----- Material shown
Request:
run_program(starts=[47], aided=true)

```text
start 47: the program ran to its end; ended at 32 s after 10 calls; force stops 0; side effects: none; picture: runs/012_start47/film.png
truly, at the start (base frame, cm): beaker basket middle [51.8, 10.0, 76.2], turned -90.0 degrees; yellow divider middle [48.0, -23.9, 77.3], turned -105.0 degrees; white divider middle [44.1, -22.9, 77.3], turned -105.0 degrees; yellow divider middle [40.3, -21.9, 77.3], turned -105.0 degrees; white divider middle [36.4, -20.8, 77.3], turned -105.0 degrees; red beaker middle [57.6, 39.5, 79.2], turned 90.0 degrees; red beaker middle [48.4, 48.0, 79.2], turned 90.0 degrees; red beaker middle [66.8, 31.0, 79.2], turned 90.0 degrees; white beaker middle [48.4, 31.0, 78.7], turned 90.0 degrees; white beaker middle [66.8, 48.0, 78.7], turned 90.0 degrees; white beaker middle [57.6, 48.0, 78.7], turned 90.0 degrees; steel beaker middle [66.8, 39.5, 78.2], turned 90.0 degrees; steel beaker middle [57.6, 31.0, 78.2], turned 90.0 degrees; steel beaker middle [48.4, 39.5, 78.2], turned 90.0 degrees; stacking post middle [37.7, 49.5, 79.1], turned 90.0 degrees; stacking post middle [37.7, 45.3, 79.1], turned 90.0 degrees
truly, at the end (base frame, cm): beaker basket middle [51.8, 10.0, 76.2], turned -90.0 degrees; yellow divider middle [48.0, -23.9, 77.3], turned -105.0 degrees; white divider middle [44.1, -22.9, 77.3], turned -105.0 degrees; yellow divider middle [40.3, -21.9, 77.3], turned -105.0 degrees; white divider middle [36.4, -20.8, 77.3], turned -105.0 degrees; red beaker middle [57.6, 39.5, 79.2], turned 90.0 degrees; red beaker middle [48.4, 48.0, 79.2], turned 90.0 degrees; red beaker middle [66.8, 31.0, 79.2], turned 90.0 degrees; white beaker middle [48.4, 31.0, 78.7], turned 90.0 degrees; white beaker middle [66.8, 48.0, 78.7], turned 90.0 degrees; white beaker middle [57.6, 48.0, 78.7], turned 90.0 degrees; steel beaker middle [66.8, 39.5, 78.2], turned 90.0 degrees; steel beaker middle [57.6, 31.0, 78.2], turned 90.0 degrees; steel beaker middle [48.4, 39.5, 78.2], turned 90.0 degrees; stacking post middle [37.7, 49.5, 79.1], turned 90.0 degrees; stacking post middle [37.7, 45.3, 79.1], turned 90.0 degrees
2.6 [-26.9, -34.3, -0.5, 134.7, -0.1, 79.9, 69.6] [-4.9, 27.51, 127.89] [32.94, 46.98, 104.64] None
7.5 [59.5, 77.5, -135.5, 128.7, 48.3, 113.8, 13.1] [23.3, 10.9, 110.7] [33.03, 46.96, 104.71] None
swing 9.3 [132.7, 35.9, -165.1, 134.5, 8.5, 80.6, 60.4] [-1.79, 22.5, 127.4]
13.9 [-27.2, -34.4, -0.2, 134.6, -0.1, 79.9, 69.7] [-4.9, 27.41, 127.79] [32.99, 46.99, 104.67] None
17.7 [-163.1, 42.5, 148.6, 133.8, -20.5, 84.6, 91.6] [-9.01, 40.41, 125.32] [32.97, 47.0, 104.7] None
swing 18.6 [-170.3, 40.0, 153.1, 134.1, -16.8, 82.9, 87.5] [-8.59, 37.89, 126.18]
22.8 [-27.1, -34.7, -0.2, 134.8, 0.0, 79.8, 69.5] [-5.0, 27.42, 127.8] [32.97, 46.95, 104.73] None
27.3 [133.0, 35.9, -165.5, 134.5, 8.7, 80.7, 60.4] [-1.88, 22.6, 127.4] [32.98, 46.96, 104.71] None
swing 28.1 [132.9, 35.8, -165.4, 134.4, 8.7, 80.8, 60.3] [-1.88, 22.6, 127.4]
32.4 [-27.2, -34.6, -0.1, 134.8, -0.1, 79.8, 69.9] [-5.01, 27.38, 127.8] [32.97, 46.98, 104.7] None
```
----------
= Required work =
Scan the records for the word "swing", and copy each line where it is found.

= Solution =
swing 9.3 [132.7, 35.9, -165.1, 134.5, 8.5, 80.6, 60.4] [-1.79, 22.5, 127.4]
swing 18.6 [-170.3, 40.0, 153.1, 134.1, -16.8, 82.9, 87.5] [-8.59, 37.89, 126.18]
swing 28.1 [132.9, 35.8, -165.4, 134.4, 8.7, 80.8, 60.3] [-1.88, 22.6, 127.4]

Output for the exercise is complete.